Como esta es mi primera vez en un blog, me voy a tomar la licencia de compartir con ustedes lo que pienso, lo que siento o lo que me pasa, especialmente, en lo que descubro una huella que me deja descubrir el paso del Señor por mi historia.
El tema de hoy es el siguiente; hace algún tiempo fui profesor en un colegio de la ciudad de Barranquilla, esto fue antes de trabajar en Minuto de Dios. Realmente fue una experiencia linda. En el tiempo que estuve en esta tarea, me fue asignada la dirección de un curso... como a todo buen novato, me doraron bien la píldora, me convencieron de todo el valor que tenía, me engatusaron y me pusieron al frente del curso más difícil del colegio. Estaban en el paso de primaria a bachillerato y se habían ganado la fama del curso imposible. Yo desconocía el caso. Sin embargo, comenzamos el trabajo.
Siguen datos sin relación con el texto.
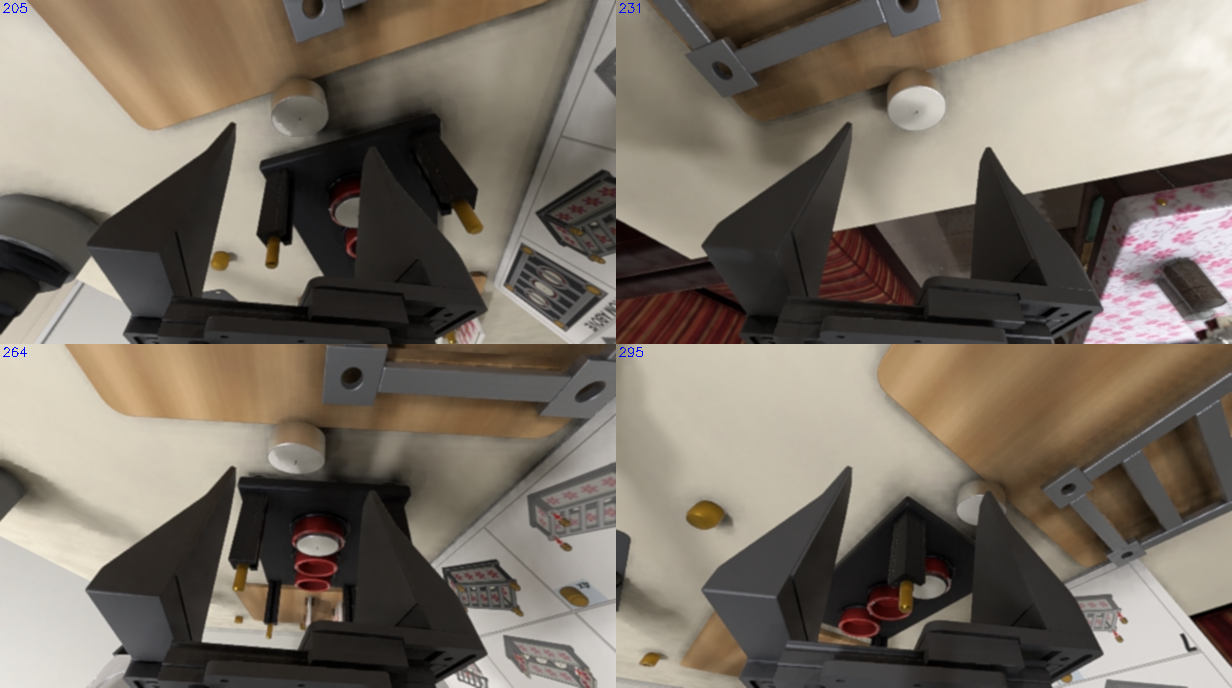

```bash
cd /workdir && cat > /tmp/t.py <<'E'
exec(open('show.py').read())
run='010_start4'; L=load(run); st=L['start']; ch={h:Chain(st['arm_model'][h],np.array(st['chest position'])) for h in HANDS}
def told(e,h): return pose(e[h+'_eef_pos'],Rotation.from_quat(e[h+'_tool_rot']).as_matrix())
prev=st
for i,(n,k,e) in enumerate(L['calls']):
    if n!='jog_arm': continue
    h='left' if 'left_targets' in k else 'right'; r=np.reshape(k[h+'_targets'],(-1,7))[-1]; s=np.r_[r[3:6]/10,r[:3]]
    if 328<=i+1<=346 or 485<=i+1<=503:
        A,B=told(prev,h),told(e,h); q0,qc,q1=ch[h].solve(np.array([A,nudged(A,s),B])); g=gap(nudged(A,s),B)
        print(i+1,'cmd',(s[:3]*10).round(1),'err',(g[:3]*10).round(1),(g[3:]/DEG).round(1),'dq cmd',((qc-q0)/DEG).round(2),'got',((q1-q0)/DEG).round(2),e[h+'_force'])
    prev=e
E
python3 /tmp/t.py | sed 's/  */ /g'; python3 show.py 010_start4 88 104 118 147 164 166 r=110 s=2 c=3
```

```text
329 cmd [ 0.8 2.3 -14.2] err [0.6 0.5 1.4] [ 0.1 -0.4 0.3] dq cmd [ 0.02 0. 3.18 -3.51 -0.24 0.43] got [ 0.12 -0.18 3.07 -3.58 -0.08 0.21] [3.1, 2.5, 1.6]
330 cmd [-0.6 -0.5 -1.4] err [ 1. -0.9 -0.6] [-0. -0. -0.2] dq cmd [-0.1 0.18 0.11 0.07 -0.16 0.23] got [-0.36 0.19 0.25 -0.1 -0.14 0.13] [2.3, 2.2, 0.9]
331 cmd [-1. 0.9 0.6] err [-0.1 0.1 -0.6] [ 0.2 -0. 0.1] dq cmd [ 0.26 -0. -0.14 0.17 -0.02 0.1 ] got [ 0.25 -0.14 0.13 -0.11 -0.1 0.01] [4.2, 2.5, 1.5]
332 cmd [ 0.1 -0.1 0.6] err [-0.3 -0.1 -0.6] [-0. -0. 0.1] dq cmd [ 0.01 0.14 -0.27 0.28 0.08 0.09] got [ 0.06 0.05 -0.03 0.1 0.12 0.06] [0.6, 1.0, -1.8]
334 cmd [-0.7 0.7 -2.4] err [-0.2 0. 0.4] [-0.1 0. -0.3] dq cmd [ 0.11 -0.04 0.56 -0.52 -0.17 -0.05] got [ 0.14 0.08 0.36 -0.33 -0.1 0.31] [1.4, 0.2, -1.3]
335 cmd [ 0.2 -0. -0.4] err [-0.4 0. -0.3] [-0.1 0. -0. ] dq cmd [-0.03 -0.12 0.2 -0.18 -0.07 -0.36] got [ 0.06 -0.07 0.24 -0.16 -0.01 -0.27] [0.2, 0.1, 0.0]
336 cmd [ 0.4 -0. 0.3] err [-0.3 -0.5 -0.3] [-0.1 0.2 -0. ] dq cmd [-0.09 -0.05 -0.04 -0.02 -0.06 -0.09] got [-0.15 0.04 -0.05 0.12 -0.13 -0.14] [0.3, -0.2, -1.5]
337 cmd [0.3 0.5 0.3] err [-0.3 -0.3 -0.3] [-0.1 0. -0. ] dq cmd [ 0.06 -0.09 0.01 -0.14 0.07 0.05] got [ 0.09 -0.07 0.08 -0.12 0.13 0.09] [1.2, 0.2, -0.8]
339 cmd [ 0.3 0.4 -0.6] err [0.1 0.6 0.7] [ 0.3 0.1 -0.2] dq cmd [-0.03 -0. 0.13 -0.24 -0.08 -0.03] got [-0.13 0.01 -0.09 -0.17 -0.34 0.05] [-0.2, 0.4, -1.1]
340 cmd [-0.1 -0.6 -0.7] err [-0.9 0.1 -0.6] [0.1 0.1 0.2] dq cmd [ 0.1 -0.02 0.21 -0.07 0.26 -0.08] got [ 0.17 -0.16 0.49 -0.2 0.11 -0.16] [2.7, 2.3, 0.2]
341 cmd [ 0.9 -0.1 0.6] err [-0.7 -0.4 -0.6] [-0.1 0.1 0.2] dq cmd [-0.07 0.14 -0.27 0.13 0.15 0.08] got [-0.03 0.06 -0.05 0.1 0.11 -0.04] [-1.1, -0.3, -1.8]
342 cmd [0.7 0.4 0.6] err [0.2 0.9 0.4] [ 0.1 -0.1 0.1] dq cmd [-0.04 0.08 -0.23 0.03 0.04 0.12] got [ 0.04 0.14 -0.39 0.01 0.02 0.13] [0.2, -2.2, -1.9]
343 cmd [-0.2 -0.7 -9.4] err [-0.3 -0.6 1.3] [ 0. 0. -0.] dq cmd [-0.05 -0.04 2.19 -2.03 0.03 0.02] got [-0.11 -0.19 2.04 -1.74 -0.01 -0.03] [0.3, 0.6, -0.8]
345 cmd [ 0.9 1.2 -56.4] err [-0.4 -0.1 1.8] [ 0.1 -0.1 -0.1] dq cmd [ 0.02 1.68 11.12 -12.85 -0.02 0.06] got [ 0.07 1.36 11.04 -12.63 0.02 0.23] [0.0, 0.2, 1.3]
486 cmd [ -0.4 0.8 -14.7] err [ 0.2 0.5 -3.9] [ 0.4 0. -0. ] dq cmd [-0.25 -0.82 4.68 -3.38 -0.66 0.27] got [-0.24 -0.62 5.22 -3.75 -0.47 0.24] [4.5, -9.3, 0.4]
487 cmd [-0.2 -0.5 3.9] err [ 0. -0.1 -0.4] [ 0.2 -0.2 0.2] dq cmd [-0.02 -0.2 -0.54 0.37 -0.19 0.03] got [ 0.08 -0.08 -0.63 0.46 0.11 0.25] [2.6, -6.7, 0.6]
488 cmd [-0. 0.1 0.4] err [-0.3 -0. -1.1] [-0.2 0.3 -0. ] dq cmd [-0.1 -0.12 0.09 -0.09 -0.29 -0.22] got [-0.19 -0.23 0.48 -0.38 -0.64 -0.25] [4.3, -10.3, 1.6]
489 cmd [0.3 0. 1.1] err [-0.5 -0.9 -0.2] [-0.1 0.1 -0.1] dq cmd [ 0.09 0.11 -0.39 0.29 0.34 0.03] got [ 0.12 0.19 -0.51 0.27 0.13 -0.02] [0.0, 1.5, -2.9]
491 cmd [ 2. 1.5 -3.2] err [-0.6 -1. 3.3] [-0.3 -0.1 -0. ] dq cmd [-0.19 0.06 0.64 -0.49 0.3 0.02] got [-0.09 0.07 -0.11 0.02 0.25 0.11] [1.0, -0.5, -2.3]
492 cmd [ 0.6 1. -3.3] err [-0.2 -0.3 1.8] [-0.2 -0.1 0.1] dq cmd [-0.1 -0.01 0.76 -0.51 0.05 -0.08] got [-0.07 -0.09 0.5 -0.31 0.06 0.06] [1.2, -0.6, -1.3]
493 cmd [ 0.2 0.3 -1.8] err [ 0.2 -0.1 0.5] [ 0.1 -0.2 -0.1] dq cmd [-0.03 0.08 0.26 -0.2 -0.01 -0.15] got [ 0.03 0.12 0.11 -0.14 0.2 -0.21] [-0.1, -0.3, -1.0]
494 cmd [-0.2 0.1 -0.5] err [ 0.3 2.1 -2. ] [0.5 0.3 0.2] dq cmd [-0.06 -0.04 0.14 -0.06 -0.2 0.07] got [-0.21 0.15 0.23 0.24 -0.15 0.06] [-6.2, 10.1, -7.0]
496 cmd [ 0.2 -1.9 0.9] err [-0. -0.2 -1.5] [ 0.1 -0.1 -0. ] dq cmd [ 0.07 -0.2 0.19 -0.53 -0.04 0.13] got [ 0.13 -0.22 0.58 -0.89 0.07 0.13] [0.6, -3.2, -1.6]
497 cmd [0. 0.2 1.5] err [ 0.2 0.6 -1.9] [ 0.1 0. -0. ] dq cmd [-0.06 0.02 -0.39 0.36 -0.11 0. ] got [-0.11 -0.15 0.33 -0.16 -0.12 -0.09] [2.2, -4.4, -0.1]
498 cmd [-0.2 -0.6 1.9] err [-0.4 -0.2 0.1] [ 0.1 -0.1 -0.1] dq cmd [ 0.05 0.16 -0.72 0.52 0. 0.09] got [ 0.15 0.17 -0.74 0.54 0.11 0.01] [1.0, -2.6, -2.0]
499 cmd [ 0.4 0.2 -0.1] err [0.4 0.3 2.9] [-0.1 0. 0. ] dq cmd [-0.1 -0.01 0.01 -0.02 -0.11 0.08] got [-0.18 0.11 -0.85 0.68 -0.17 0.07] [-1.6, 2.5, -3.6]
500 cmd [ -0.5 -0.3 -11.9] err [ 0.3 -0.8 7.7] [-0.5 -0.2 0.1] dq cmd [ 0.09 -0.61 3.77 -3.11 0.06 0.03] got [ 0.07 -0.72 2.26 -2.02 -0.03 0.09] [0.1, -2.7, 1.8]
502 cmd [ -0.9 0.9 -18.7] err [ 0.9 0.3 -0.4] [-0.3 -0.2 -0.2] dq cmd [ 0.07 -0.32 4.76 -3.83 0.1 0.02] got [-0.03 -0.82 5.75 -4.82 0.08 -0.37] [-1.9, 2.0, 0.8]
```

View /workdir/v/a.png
Estuvo siempre lleno de anéctodas, de más de un dolor de cabeza, de escenas hermosas, de triunfos y de más de un fracaso... es decir, era una vaina muy humana.
Me acuerdo que me inventé un código que nos diferenciaría, lo gritábamos todos los días al inicio de nuestra jornada en lo que llamaban en el colegio: Dirección de Grupo, que no era más que ir al salón a pillarse quién había venido, cómo vinieron, si el aseo estaba hecho y demás; pero nosotros lo volvimos un espacio festivo en el que hablábamos de todo un poco y, especialmente, les insistía en la necesidad de construir algo nuevo y bueno con ellos. Ese código se llamaba DRC, Disciplina, Responsabilidad y Confianza... ¡EN SEXTO B, VIVIMOS D R C!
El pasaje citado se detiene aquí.